Hello! I am also very new to this site, and this is the first review I have done on here so forgive me if it is subpar or confused. As is typical, feel free to ignore anything you do not think is useful for your piece.

Initial thoughts:
Wow! Your imagery is really effective! I loved the descriptors you used, especially in stanza three. It's chock full of rich imagery that bleed with the writer's love of the craft. I especially liked "An engraved mahogany treasure chest spilling/
over with gold and jewels that glint in the sunlight" the bit of wordplay used with the line actually "spilling over" into the next was really clever. Overall, this poem is very passionate.

Strengths:
Once again, the use of imagery is delightful. This does not read like your second ever poem! Very well done!
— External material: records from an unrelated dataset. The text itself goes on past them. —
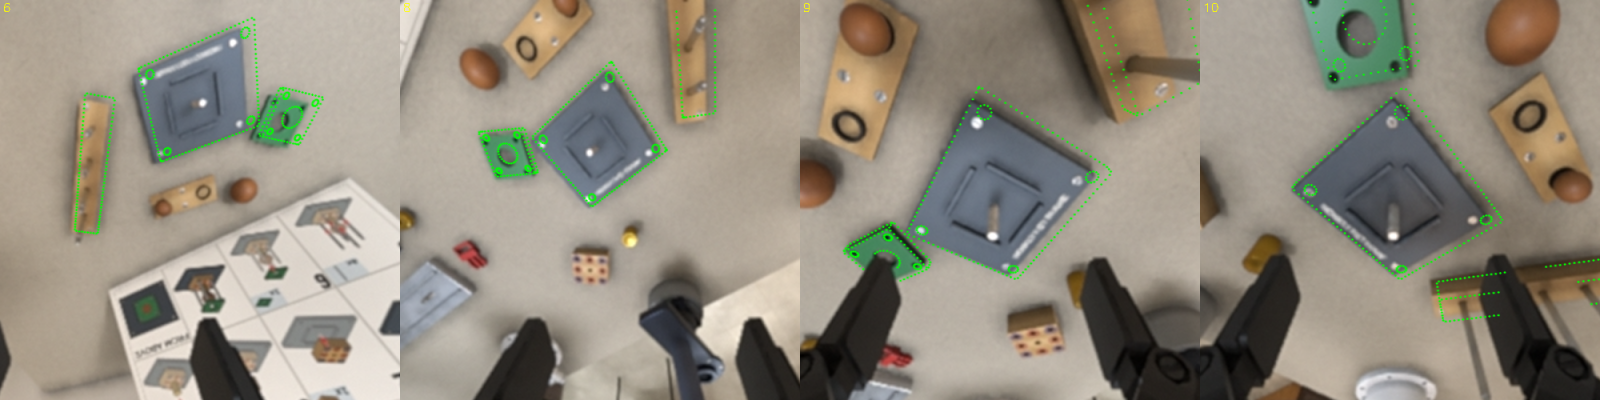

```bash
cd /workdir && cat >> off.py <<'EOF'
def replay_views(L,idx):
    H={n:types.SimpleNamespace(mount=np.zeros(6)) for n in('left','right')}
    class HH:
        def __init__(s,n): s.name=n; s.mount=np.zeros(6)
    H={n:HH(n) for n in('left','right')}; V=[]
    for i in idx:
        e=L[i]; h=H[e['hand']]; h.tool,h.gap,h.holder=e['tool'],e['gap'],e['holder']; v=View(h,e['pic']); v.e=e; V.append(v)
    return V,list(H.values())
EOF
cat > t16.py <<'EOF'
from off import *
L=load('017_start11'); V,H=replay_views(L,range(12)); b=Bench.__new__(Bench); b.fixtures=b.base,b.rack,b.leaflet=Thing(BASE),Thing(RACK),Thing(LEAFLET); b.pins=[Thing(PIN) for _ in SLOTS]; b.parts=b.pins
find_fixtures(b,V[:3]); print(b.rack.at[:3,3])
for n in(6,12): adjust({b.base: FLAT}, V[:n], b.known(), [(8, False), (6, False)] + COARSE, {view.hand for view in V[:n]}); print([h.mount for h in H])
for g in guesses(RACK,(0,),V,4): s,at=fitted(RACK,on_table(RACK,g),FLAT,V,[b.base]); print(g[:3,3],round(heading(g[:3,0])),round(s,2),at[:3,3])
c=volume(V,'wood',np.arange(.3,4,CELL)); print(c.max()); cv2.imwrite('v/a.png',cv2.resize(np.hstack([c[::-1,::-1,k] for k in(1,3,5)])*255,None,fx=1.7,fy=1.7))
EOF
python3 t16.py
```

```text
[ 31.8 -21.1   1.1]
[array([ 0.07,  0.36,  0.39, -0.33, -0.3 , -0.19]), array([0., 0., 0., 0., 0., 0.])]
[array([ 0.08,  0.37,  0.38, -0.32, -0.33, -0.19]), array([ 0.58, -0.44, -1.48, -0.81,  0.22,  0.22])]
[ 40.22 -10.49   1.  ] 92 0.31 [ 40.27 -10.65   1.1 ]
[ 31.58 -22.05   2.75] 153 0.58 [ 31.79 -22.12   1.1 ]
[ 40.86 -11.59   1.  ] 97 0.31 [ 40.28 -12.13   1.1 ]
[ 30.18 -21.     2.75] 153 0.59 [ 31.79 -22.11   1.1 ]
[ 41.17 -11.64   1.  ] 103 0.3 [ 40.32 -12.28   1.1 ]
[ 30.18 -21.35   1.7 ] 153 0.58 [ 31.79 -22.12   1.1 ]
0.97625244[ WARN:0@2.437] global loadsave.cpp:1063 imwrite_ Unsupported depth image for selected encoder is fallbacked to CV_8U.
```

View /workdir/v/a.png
The ending is quite captivating as well.

Weaknesses:
Some of the line breaks could use work. The line "And for all their intelligence they're too stupid to see beyond the words on the page." could be split into two to match the flow of the rest of the piece. Think of line breaks as a way to frame the important parts of each sentence. Have you tried reading this poem out loud to yourself? It could help you suss out where the breaks can be most impactful.

Final Thoughts and Suggestions:
This is a well written poem for a beginner. In the 6th stanza, the line "However loud I scream through these words, through this paper," could be a neat spot to use some repetition regarding the description of the paper. "A white box./A closed door." can be flipped on its head and used with another meaning here, if you feel like that is something you want to do. Once again, feel free to disregard anything you do not think is applicable! you are a talented writer, and obviously know this poem better than anyone.

Thanks for trusting us to read your work!
-Silk





"I can't go back to yesterday because I was a different person then."